According to Der Spiegel, an unnamed source in Merkel’s Chancellery said, “It is precisely because we are committed to the future of Israel as a Jewish state that we will remain so firm on this point.”

But for Israel this is the flip side of the dangers of the special relationship, where Germany serves as a schoolmaster about to crack the whip when Israel allegedly transgresses. In other words, to paraphrase writer Wolfgang Pohrt, Germany’s hubris culminates in Germans acting as Israel’s probation officers to prevent “their victims” from relapsing.

It is a cynical view, but it captures the actions of many German politicians who invoke working through the history of the Holocaust to show--in obnoxiously didactic terms -- what Israelis ought to do in the conflict with the Palestinians.

Putting aside the marital friction, Merkel has continued the delivery of second-strike nuclear-capable submarines to Israel. The highly sophisticated submarines are vital for Israel’s defense. She has gone to great lengths to defend Israel’s right to counterstrike in Operation Cast Lead and Operation Pillar of Defense. Intelligence sharing is at all time high between the two governments.

Public and media discourse remain highly critical of Israel. With few exceptions, such as the pro-Israel deputy from Merkel’s Christian Democratic Union Party, Philipp Missfelder, there are scarcely any German deputies who aim to counter the anti-Israel mood. Missfelder called for a full ban of Hezbollah as a terrorist entity. Merkel’s administration considers only Hezbollah’s military wing to be a terrorist organization.

Sacha Stawski, the head of the organization “I like Israel” in Germany, told The Jerusalem Post that “German-Israel relations are multifold. Clearly the message Chancellor Merkel is sending by taking her entire cabinet to Israel is that these two democracies have things in common on all levels of the legislature, far beyond just the slogans the public is being fed in the mainstream media day in day out.

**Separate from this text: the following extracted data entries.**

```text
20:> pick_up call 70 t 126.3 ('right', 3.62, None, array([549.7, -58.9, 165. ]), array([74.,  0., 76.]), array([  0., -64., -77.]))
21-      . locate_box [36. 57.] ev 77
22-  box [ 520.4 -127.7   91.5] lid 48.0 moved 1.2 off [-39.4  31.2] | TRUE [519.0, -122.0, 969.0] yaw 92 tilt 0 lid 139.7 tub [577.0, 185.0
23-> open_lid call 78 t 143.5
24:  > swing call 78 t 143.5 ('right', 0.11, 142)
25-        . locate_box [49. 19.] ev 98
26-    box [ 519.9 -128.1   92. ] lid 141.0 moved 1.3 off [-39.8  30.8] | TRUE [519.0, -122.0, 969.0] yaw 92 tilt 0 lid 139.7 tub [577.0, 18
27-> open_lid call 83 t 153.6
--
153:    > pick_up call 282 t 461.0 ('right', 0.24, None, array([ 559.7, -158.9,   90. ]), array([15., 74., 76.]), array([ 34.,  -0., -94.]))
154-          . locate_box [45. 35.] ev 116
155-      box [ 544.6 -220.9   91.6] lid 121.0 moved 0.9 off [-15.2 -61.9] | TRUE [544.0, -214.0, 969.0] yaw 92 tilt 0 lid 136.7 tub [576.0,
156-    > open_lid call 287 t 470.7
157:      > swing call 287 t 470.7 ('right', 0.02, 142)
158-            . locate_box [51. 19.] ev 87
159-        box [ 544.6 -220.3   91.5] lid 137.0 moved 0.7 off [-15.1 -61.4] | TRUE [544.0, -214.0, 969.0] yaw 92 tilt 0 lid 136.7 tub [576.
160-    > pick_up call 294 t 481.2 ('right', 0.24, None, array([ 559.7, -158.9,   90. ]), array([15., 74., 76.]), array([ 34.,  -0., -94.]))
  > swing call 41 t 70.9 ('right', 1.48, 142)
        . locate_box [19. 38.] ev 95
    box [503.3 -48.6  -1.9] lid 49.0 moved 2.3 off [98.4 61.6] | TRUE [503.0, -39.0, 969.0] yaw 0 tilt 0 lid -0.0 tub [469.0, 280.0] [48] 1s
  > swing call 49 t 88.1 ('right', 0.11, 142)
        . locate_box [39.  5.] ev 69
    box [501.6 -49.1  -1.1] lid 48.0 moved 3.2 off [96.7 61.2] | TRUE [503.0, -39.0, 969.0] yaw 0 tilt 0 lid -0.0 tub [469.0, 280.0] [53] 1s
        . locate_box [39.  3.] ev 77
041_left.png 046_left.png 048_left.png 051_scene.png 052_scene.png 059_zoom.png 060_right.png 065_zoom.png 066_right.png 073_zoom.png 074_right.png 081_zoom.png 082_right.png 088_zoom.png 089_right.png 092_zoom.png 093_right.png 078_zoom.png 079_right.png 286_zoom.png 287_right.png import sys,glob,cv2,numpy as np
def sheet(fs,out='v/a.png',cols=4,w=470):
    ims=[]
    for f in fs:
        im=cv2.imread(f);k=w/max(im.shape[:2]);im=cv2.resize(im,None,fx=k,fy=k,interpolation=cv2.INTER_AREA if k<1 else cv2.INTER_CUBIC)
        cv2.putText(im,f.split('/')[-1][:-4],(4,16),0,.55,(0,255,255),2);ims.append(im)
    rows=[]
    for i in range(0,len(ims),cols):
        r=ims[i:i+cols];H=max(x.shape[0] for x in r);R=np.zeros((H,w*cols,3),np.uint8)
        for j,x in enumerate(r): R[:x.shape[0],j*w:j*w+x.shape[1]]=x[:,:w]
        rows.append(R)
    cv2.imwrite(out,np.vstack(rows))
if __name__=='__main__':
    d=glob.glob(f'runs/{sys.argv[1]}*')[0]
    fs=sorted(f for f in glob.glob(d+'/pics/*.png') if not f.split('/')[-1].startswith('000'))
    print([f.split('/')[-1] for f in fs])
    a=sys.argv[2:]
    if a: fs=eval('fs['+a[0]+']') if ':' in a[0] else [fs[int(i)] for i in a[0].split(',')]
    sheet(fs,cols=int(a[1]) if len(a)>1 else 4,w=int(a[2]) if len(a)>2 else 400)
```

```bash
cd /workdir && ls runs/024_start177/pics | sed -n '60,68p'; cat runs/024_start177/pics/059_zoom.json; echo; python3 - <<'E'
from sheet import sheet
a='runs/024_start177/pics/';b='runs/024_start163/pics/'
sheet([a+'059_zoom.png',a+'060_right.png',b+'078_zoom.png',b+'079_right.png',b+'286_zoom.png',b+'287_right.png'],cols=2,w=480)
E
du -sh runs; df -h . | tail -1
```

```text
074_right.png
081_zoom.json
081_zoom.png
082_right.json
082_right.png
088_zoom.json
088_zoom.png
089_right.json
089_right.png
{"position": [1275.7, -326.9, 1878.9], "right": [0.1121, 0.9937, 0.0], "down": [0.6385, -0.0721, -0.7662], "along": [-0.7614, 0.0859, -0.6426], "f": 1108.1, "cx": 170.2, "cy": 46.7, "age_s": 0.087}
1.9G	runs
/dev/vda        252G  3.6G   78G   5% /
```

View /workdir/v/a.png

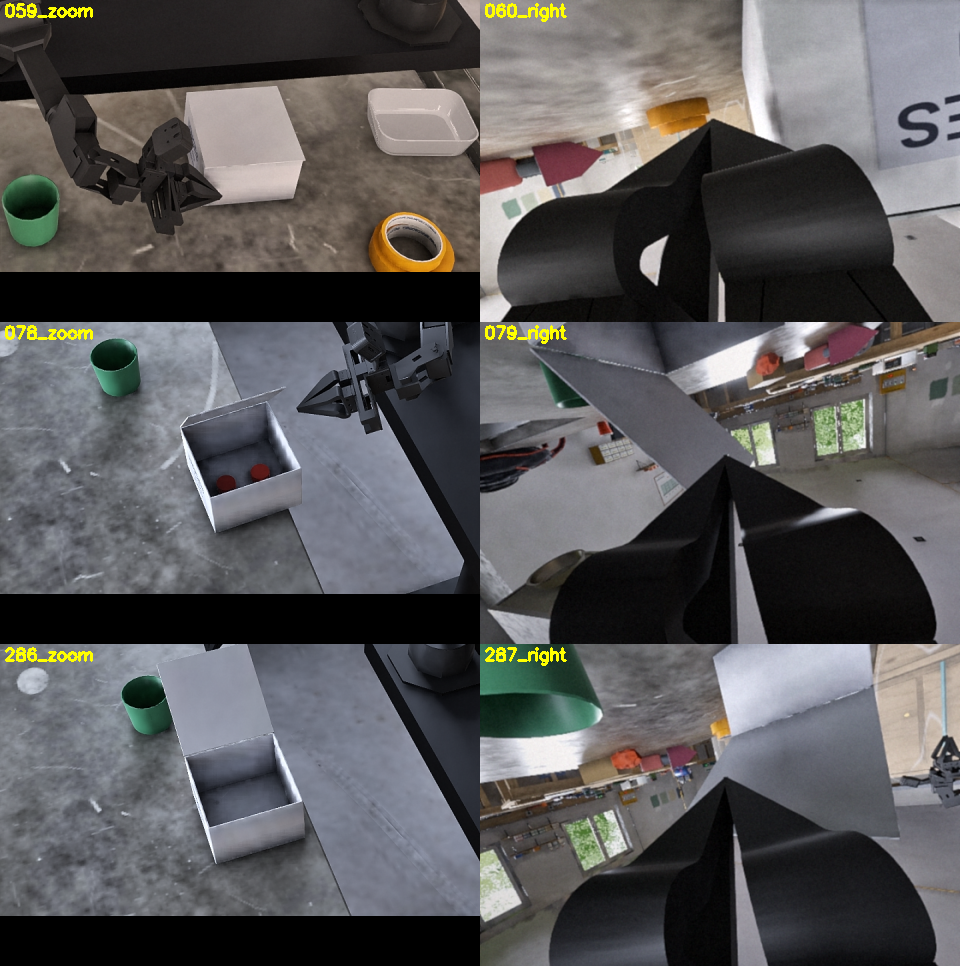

Business, science, technology, environment, education culture, etc.--much more than just politics.”

However, he added, “Merkel’s coalition partner, the Social Democrats, have in recent years made headlines a number of times by associating themselves with the Fatah organization and speaking of ‘common goals.’ A number of Bundestag resolutions highly critical of Israel passed the Bundestag.”

The tone against Israel in the media has also become raw over the last few years. Writing last week in large daily Die Welt, a paper considered to be sympathetic to Israel, Jacques Schuster termed Israel’s behavior in the settlements to be “criminal.”

Prominent media lawyer Nathan Gelbart, a veteran observer of German-Israel relations and the head of Keren Hayesod in Germany, told the Post that Schuster’s comment “reached a journalistic low-point.” Gelbart said Schuster’s anti-Israel language is shocking because it contradicts the pro-Israel philosophy of the late Dr. Axel Springer, the founder of the Springer publishing house that prints Die Welt. He added that Schuster’s view is voiced by extremist left-wing anti-Zionist newspapers such as Junge Welt.

The German-Israeli “special relationship” is still in its infancy and growing pains will continue. Merkel is a skilled politician and has internalized many of Israel’s core security needs. There is no sign of a divorce.

Benjamin Weinthal reports on Europe for The Jerusalem Post and is a fellow of the Foundation for Defense of Democracies.